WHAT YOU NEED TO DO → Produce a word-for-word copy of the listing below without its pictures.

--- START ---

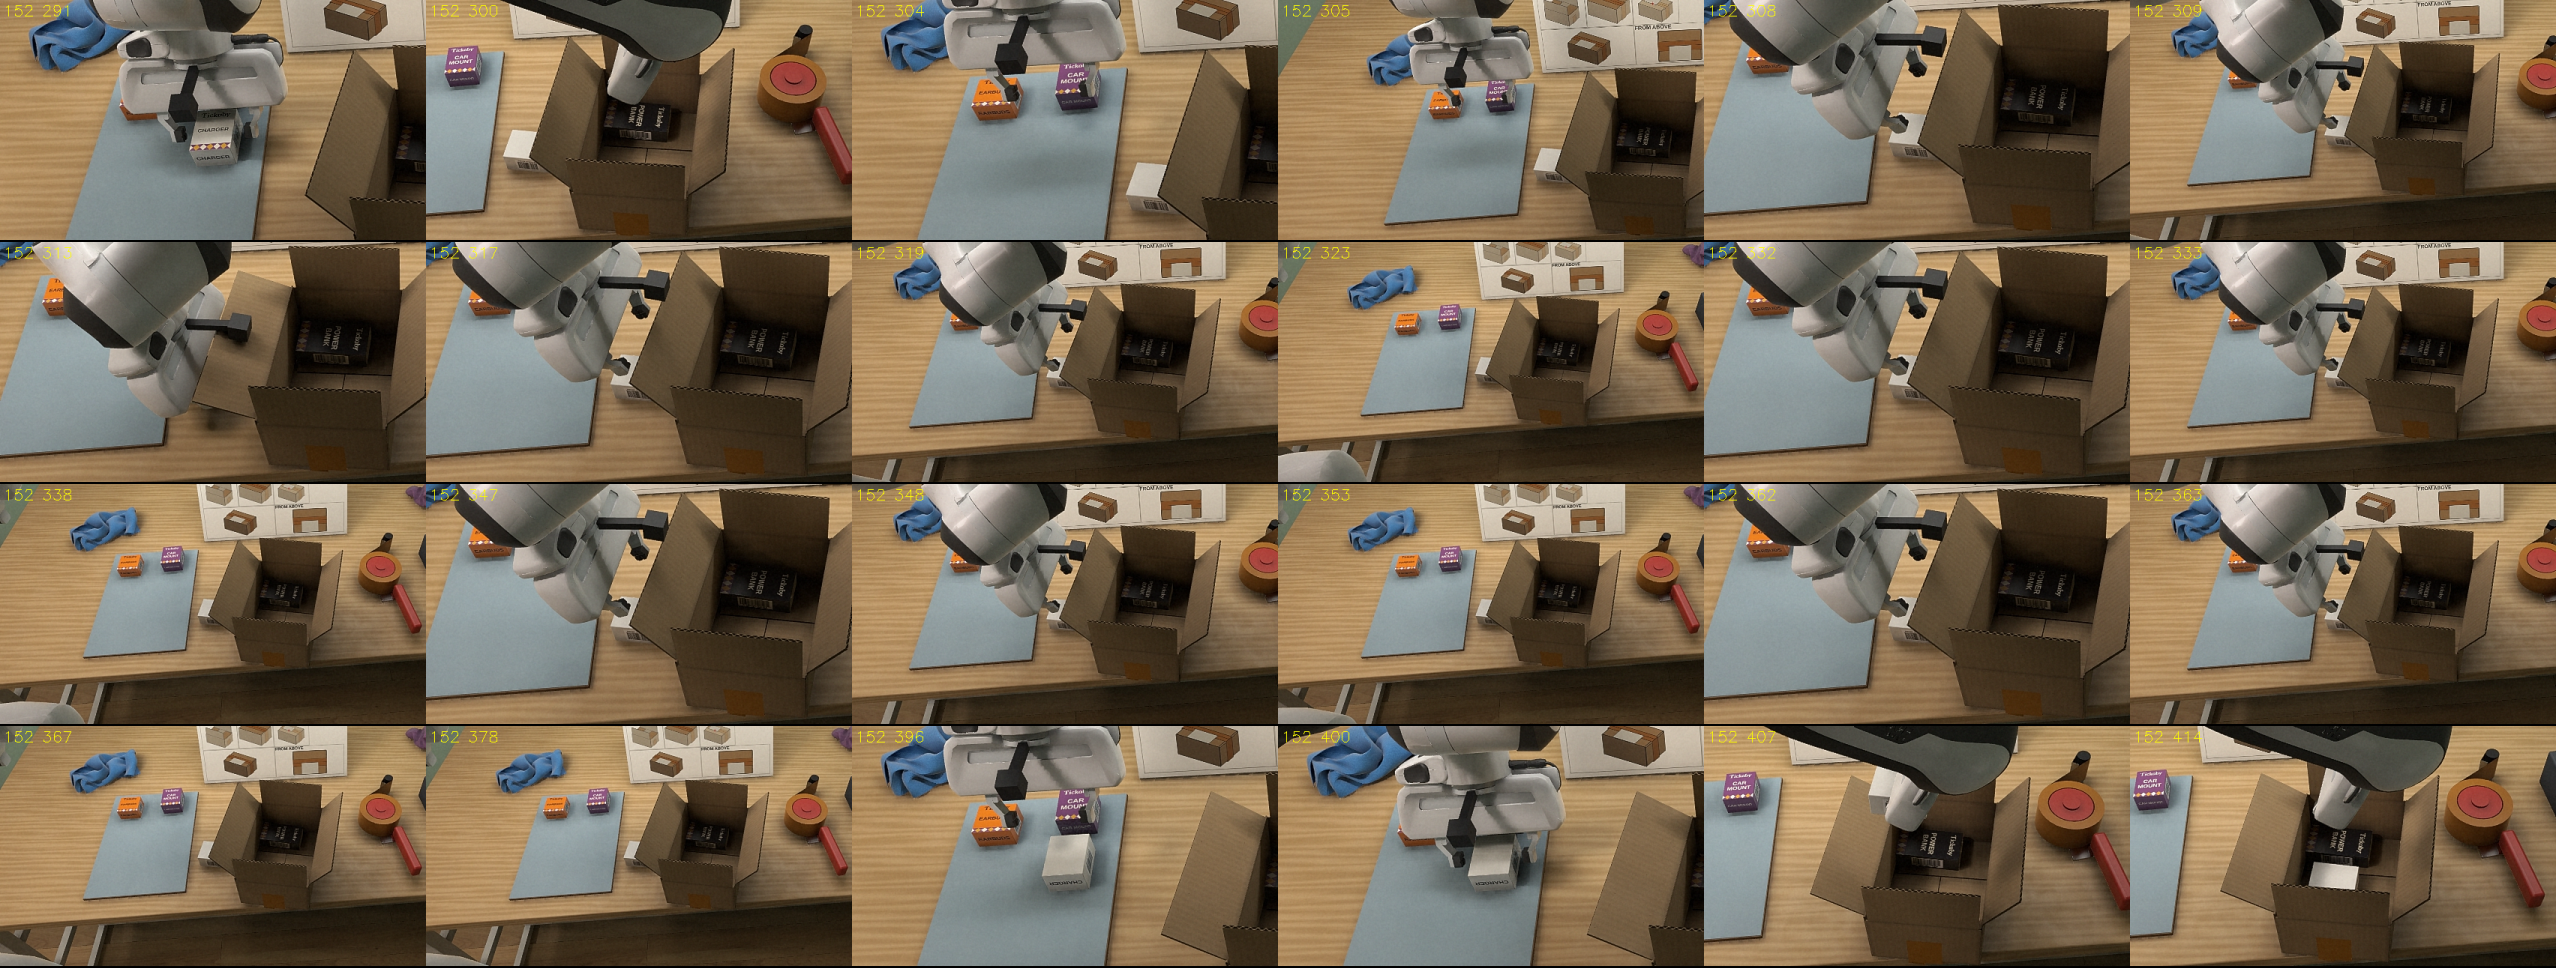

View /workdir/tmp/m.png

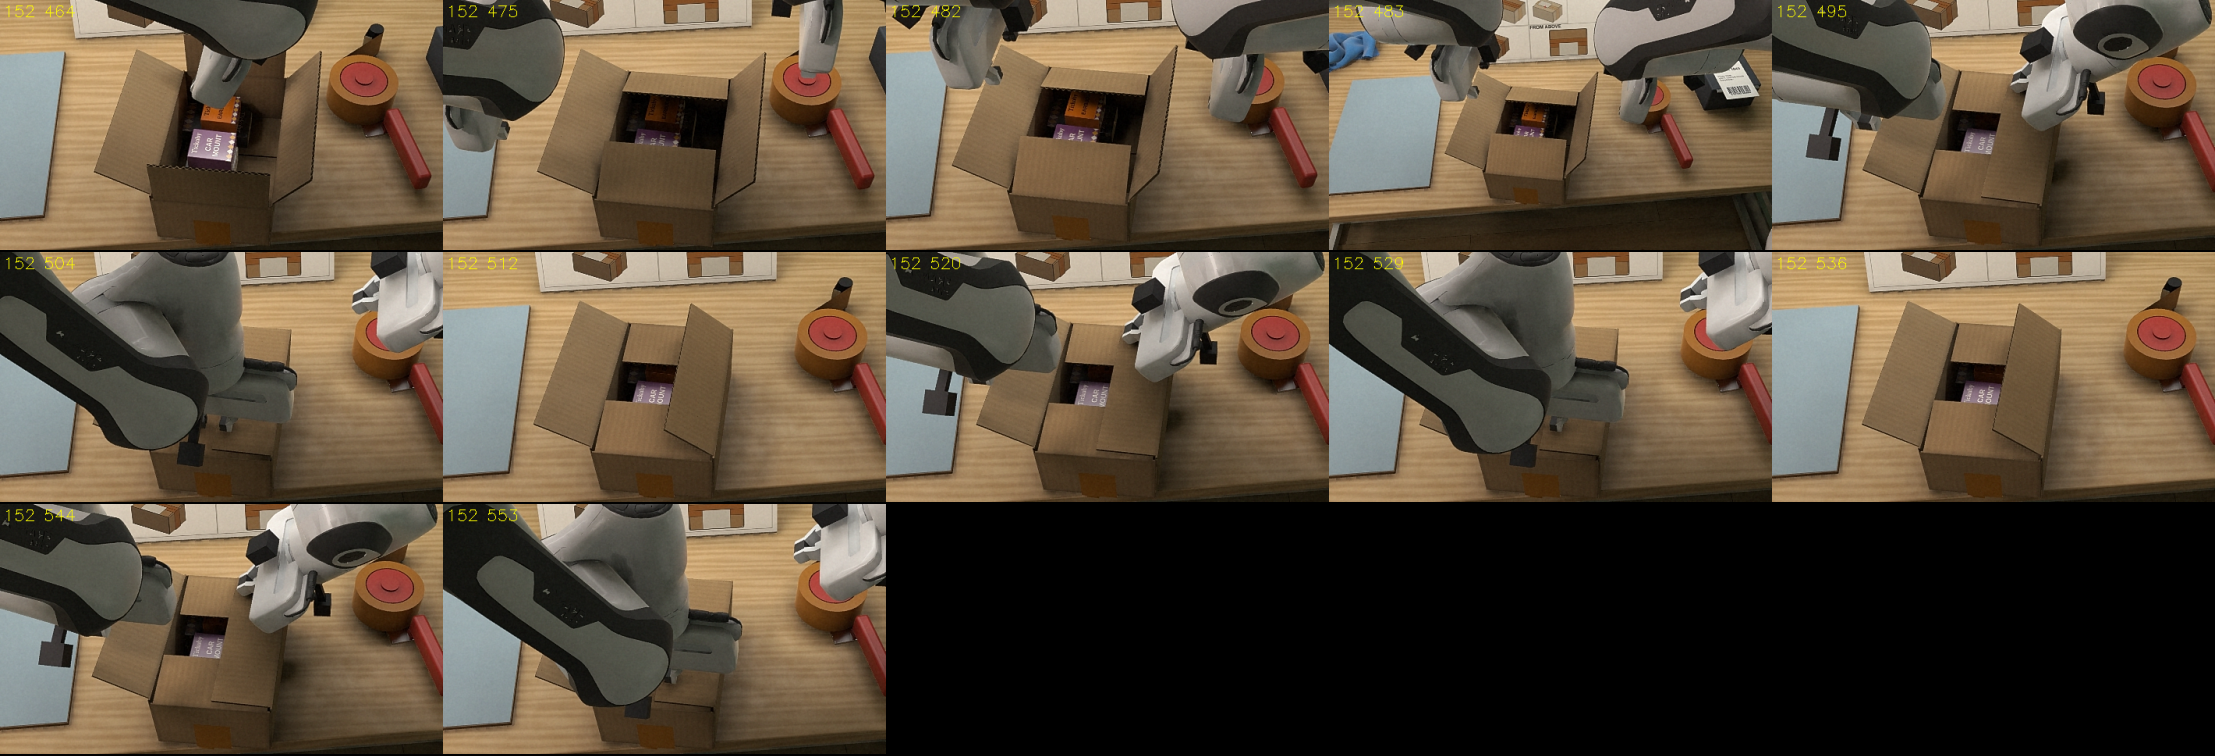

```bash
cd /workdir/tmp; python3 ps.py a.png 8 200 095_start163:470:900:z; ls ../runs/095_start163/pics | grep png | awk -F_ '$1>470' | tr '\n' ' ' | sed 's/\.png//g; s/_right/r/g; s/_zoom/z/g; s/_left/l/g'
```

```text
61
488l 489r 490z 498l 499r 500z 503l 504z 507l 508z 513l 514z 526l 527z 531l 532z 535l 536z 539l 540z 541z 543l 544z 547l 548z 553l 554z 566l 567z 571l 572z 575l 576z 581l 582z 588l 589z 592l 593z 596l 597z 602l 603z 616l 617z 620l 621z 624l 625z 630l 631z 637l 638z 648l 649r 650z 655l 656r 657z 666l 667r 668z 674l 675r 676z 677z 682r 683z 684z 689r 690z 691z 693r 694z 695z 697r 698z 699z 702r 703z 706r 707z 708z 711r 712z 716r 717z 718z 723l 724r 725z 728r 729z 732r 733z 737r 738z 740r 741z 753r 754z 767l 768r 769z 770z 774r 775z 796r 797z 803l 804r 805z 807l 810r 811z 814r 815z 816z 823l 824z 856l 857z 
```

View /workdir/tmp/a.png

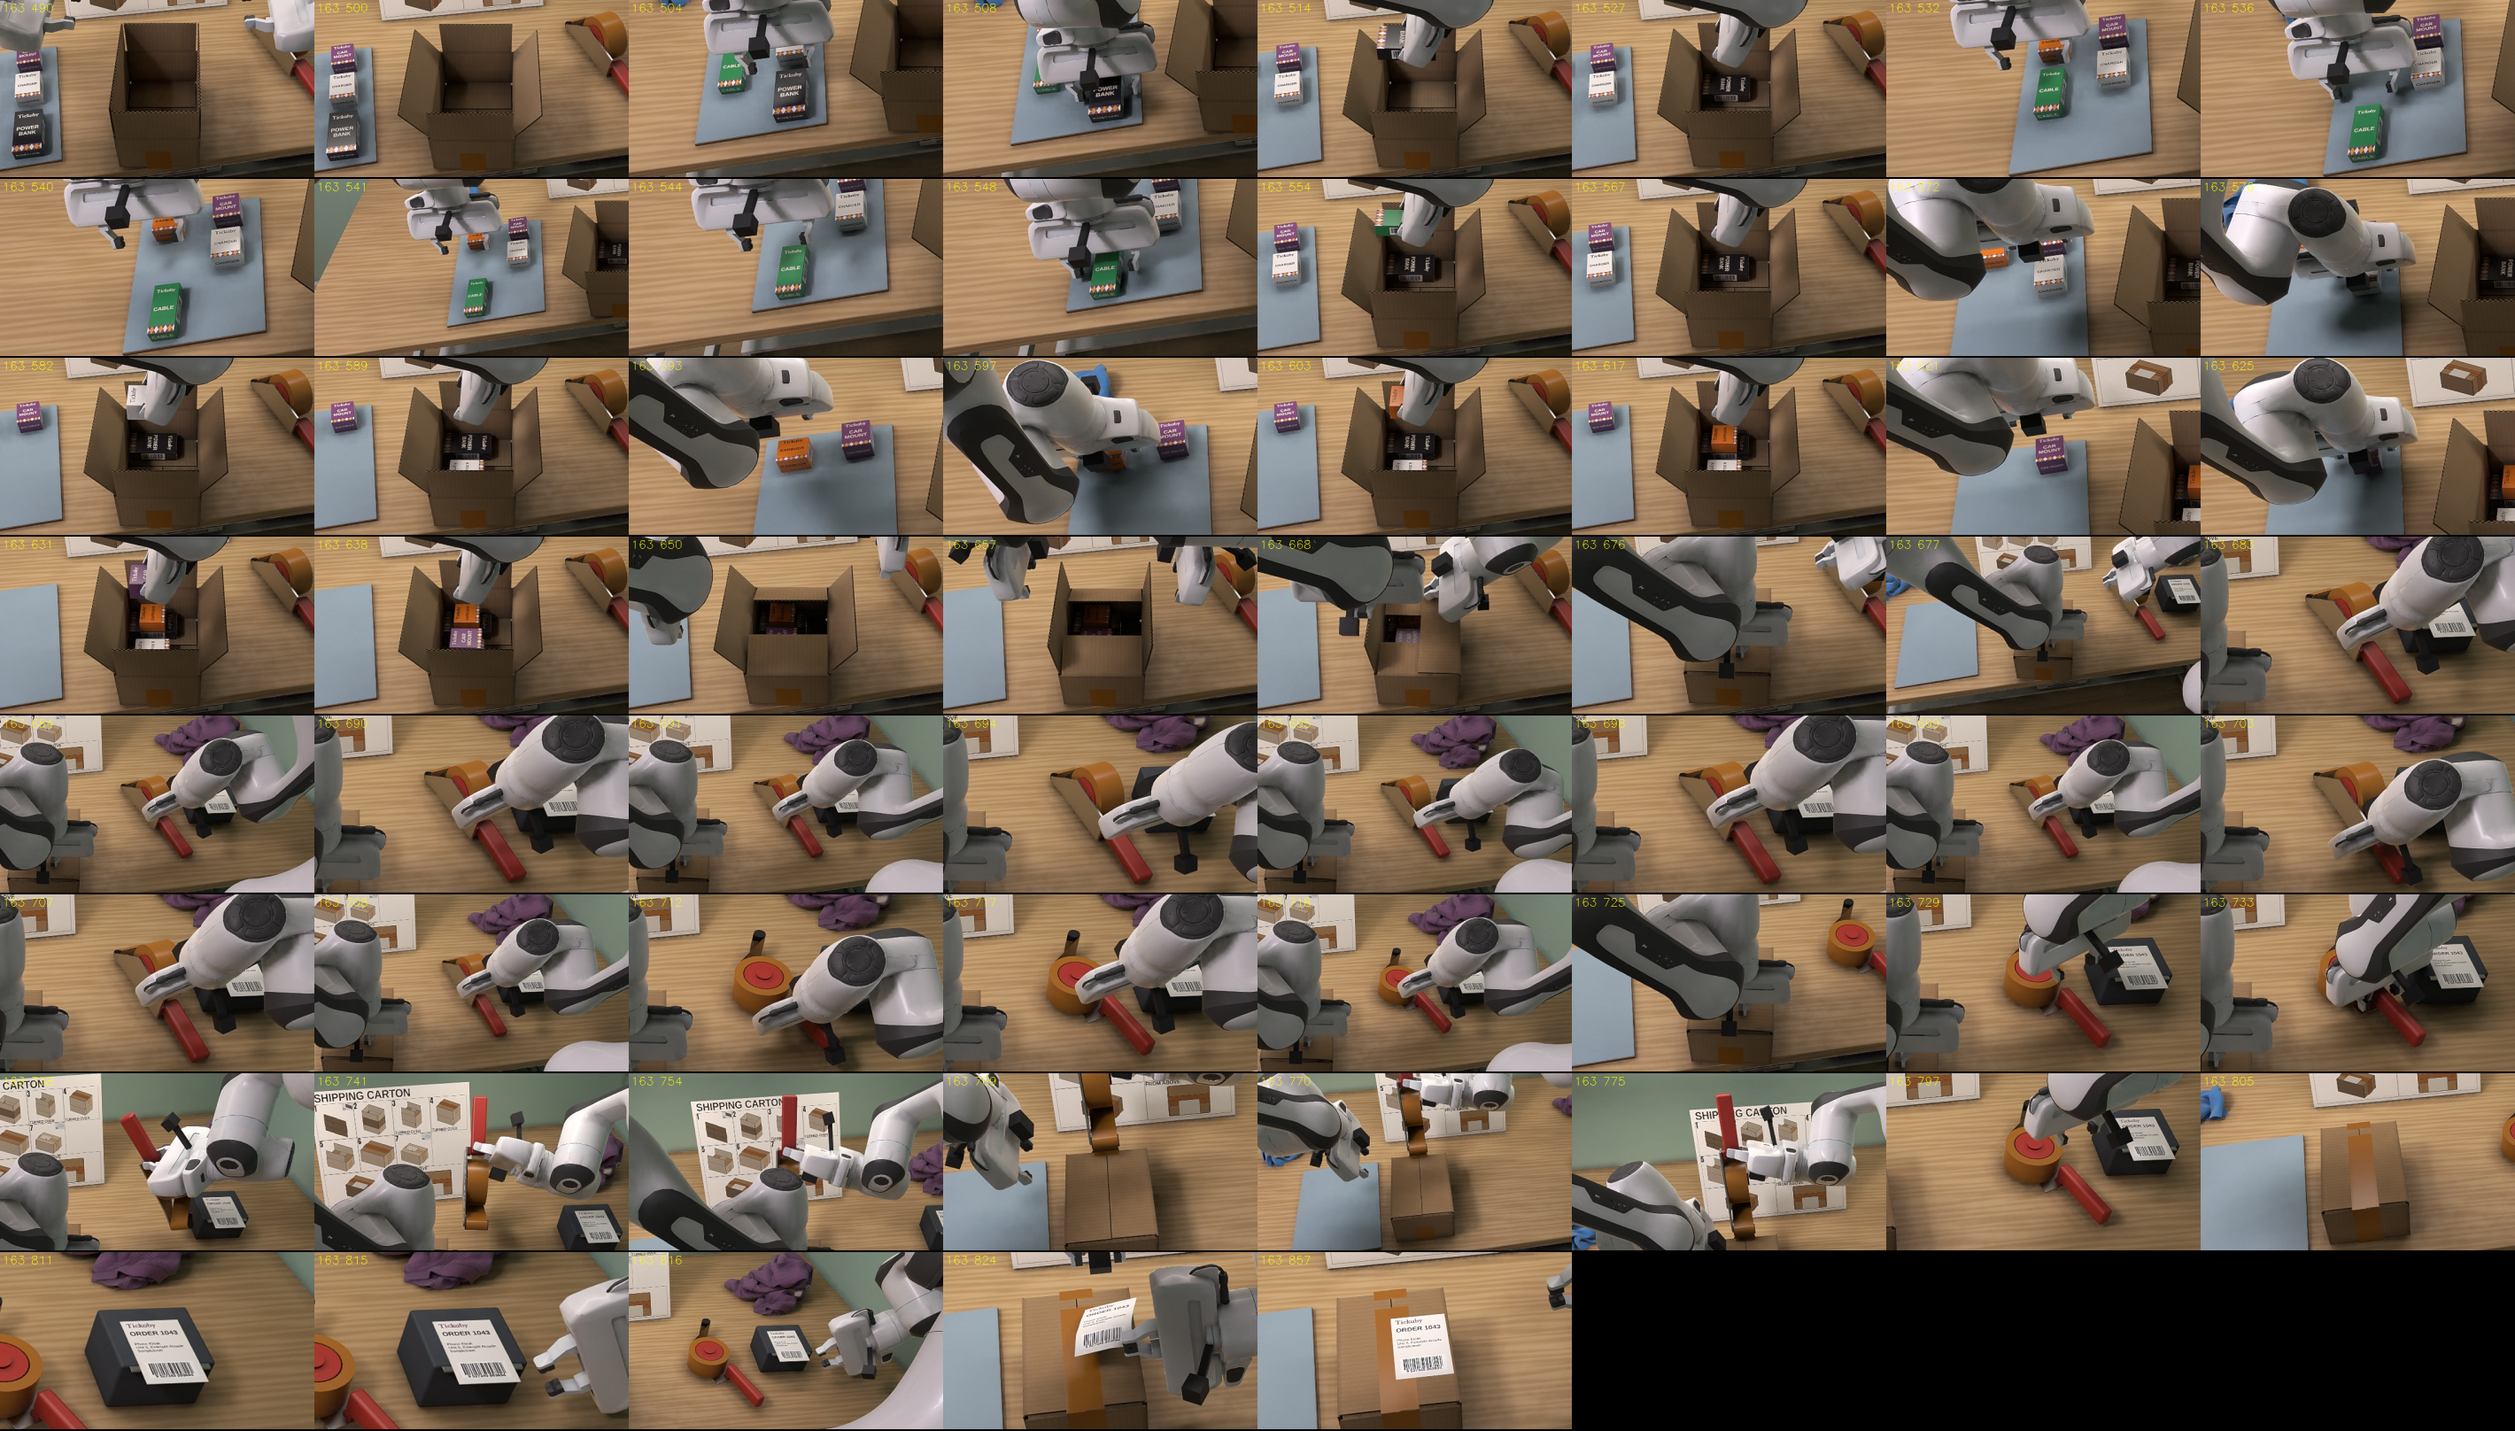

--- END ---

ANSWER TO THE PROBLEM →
View /workdir/tmp/m.png


```bash
cd /workdir/tmp; python3 ps.py a.png 8 200 095_start163:470:900:z; ls ../runs/095_start163/pics | grep png | awk -F_ '$1>470' | tr '\n' ' ' | sed 's/\.png//g; s/_right/r/g; s/_zoom/z/g; s/_left/l/g'
```

```text
61
488l 489r 490z 498l 499r 500z 503l 504z 507l 508z 513l 514z 526l 527z 531l 532z 535l 536z 539l 540z 541z 543l 544z 547l 548z 553l 554z 566l 567z 571l 572z 575l 576z 581l 582z 588l 589z 592l 593z 596l 597z 602l 603z 616l 617z 620l 621z 624l 625z 630l 631z 637l 638z 648l 649r 650z 655l 656r 657z 666l 667r 668z 674l 675r 676z 677z 682r 683z 684z 689r 690z 691z 693r 694z 695z 697r 698z 699z 702r 703z 706r 707z 708z 711r 712z 716r 717z 718z 723l 724r 725z 728r 729z 732r 733z 737r 738z 740r 741z 753r 754z 767l 768r 769z 770z 774r 775z 796r 797z 803l 804r 805z 807l 810r 811z 814r 815z 816z 823l 824z 856l 857z 
```

View /workdir/tmp/a.png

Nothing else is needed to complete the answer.